Summary The gut microbiota can modulate human metabolism through interactions with macronutrients. However, microbiota-diet-host interactions are difficult to study because bacteria interact in complex food webs in concert with the host, and many of the bacteria are not yet characterized. To reduce the complexity, we colonize mice with a simplified intestinal microbiota (SIM) composed of ten sequenced strains isolated from the human gut with complementing pathways to metabolize dietary fibers.
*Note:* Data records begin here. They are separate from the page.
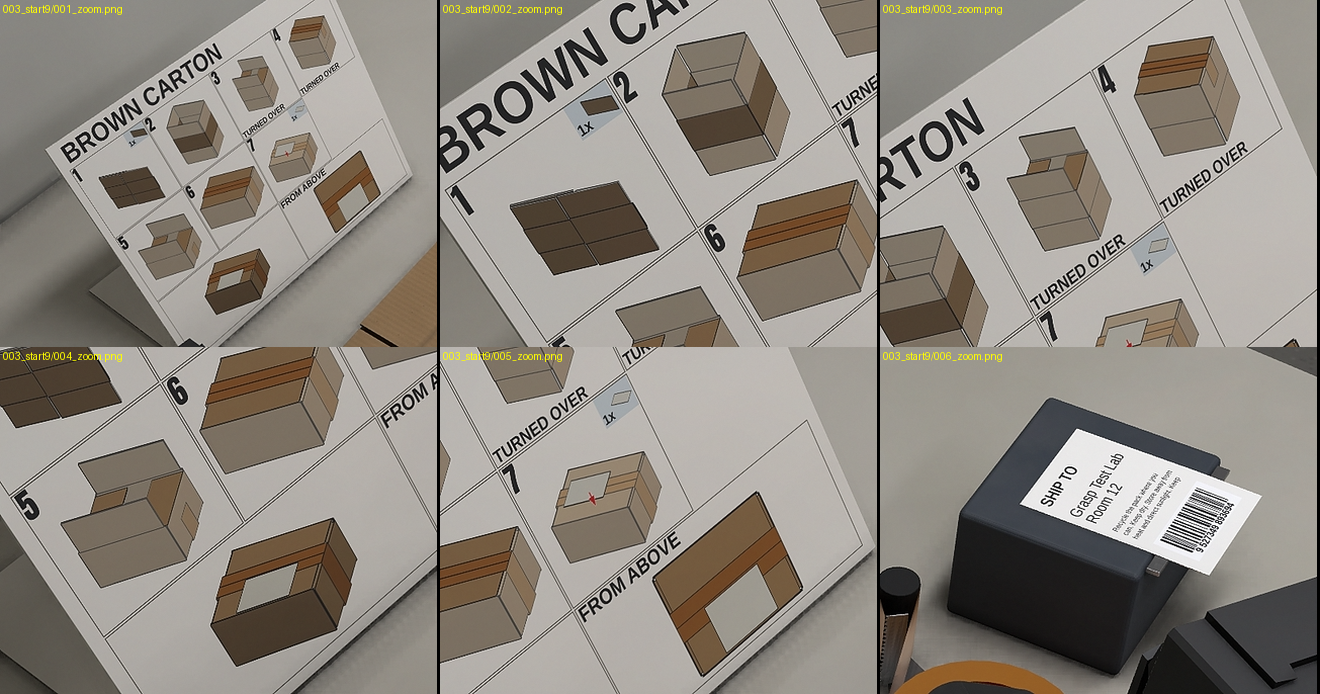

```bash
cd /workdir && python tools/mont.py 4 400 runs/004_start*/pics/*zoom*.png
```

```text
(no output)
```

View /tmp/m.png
We feed the SIM mice one of three diets (chow [fiber rich], high-fat/high-sucrose, or zero-fat/high-sucrose diets [both low in fiber]) and investigate (1) how dietary fiber, saturated fat, and sucrose affect the abundance and transcriptome of the SIM community, (2) the effect of microbe-diet interactions on circulating metabolites, and (3) how microbiota-diet interactions affect host metabolism. Our SIM model can be used in future studies to help clarify how microbiota-diet interactions contribute to metabolic diseases.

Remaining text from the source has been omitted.